Areal groundwater recharge to the aquifer occurs due to infiltration of precipitation and/or irrigation return flow. The estimation of current and future recharge rates is an essential element of climate change impact assessments. Relative changes in recharge rates are of interest, and how these changes affect the groundwater levels.

There are several methods to quantify groundwater recharge; Scanlon et al. [5] provide a useful review on choosing the appropriate technique to determine recharge. The methods can be divided into physical, chemical (tracer) and numerical modeling approaches. One of the well-known physical methods is the water table fluctuation method [6], which is based on the premise that groundwater level rises in unconfined aquifers are due to recharge water percolating through the vadose zone. Groundwater dating and the chloride mass balance methods are examples for tracer methods to determine recharge. Moreover, numerical modeling can be a useful and robust approach to quantify recharge. Spatially-distributed recharge estimates can be obtained by inverse modeling of groundwater flow models. Another method is to use soil-vegetation-atmosphere-transfer (SVAT) models, which are 1-D process-based models that calculate unsaturated groundwater flow through the vadose zone. One example for a SVAT model is the 1-D Hydrologic Evaluation of Landfill Performance model [7], HELP, which simulates vertical leakage of water through the soil profile. It accounts for precipitation in any form, surface storage, runoff, evapotranspiration, snowmelt, vegetative interception and growth, unsaturated flow and temperature effects. Since the model is 1-D, like most SVAT models are, recharge rates are estimated for specific combinations of soil type and depth, vadose zone conductivity and water table depth. Hence, the model outcome needs to be upscaled and extended to all points of the study area. The recharge boundary condition for a finite-difference groundwater flow model can be obtained by linking the HELP model with a GIS (Geographical Information System). Thereby, the spatial distribution of recharge rates can be obtained, where recharge rates are determined for each grid cell of the groundwater flow model (e.g. [8, 9]).

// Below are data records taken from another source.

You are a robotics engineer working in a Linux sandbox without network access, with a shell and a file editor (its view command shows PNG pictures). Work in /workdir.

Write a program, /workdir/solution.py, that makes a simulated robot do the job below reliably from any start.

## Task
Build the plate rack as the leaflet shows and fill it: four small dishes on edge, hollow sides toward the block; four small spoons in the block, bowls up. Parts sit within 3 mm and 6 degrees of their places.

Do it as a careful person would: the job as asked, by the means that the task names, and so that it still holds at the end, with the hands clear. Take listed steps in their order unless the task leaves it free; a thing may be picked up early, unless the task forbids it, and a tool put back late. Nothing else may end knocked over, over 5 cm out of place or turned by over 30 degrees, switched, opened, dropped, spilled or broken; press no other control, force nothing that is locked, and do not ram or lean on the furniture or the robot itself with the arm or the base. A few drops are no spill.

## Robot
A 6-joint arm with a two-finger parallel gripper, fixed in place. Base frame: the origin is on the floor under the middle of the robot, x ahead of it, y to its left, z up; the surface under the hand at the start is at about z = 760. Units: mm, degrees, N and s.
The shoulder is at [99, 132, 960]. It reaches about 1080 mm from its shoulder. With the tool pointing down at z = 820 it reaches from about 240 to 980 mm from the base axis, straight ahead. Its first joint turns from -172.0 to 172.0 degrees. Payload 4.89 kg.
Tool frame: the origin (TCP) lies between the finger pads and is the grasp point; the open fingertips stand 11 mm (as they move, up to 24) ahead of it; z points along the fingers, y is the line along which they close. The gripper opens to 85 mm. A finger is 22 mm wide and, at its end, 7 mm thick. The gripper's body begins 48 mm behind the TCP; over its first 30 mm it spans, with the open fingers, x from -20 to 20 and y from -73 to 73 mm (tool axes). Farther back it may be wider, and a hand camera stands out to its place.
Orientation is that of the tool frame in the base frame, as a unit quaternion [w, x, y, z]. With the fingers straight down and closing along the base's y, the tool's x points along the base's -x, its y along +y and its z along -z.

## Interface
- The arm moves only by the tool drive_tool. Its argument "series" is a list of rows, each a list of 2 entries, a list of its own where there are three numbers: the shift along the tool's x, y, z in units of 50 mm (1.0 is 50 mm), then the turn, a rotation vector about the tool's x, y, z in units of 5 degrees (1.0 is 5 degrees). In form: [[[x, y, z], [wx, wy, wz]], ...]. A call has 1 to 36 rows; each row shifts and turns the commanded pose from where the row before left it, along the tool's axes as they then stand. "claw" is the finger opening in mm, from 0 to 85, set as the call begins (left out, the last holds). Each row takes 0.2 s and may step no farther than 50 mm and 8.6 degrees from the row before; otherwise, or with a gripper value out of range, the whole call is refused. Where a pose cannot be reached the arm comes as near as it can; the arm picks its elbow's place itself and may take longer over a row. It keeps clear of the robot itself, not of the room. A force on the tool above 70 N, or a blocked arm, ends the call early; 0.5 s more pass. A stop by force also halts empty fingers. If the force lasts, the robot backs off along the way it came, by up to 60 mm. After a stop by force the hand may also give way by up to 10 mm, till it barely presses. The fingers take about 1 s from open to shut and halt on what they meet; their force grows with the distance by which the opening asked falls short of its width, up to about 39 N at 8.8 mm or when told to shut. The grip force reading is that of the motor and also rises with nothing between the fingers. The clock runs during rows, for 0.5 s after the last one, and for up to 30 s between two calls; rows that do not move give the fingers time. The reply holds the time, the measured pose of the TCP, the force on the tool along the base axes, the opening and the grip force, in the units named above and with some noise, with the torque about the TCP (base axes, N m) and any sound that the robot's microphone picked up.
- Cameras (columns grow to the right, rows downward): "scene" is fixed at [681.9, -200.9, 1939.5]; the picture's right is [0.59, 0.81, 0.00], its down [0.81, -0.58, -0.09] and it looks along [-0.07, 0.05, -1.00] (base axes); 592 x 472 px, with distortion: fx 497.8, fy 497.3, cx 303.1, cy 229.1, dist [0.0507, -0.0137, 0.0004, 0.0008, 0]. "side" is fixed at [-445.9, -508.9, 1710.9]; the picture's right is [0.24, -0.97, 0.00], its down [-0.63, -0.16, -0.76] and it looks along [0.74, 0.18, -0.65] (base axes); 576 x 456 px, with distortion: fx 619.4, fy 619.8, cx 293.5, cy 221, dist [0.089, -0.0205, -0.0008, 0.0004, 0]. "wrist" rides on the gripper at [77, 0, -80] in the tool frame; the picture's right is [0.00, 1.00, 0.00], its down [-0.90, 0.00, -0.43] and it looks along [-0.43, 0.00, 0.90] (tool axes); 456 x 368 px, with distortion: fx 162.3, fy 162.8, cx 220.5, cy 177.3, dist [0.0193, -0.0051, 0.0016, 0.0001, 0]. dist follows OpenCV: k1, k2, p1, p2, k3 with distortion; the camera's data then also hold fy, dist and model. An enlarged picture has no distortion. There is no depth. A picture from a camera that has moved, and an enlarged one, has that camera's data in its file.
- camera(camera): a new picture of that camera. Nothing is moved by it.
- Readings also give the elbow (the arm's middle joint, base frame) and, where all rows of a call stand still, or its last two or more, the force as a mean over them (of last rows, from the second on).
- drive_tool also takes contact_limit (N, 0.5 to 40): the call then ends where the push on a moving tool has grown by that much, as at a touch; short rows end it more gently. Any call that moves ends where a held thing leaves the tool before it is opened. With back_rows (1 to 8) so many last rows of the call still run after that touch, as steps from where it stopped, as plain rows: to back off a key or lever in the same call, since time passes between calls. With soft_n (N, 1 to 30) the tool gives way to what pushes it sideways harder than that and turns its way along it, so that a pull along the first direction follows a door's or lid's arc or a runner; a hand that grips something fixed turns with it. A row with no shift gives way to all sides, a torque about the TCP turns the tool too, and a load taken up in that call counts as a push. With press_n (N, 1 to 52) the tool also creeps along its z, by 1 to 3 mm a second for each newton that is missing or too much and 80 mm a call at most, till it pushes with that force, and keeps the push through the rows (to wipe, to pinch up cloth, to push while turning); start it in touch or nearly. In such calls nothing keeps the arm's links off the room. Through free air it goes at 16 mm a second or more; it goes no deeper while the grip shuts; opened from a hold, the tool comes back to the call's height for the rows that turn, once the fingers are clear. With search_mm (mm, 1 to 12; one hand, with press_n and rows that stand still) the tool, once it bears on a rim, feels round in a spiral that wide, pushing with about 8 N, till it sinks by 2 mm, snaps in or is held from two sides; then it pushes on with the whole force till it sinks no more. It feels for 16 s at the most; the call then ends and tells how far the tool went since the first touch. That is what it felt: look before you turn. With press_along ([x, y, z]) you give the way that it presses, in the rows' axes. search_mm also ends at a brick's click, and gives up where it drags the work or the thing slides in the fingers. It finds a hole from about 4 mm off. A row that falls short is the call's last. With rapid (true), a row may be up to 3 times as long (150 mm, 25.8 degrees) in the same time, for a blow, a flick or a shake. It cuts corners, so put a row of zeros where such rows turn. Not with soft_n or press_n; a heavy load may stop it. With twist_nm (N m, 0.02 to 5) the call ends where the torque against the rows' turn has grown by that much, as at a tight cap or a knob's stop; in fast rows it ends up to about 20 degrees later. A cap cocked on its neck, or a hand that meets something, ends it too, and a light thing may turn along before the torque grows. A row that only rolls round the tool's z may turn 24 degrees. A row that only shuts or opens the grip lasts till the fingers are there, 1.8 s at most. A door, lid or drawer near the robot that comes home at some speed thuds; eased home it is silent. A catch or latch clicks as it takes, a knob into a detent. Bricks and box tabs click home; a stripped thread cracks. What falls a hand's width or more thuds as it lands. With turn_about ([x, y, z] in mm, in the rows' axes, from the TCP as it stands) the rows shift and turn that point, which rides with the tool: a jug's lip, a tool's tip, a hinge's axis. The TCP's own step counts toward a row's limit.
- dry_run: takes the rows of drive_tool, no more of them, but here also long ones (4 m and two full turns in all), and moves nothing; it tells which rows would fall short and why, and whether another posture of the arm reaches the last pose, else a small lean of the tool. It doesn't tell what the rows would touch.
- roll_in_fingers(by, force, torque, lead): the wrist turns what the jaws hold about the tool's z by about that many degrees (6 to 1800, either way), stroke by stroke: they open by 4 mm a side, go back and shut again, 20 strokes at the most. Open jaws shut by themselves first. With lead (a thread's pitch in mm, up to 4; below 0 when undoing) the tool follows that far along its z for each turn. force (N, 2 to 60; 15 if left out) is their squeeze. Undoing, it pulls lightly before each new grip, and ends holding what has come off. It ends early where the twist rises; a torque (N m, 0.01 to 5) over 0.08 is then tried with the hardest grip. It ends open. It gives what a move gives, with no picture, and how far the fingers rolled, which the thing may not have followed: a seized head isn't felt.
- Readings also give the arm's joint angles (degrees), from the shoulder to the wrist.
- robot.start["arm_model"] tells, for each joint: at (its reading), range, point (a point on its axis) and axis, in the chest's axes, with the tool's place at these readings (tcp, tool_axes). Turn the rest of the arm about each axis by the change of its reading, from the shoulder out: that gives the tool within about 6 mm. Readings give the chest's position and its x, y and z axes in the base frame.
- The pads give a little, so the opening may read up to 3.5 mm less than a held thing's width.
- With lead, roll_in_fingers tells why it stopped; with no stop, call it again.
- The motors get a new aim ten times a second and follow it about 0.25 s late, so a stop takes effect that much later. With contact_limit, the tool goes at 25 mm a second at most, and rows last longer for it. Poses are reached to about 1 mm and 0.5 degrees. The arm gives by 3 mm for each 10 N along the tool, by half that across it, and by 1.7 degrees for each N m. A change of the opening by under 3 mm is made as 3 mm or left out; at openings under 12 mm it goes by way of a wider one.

Precipitation-runoff models are used to estimate lumped recharge rates at the basin or sub-basin scale. They provide a single recharge estimate for the entire watershed and generally yield groundwater recharge estimates as a residual term in the water budget equation. There are also groundwater-centered recharge estimate approaches; groundwater flow model calibration is another technique to predict recharge rates from information of observed hydraulic heads, hydraulic conductivity and other parameters (e.g. [10]).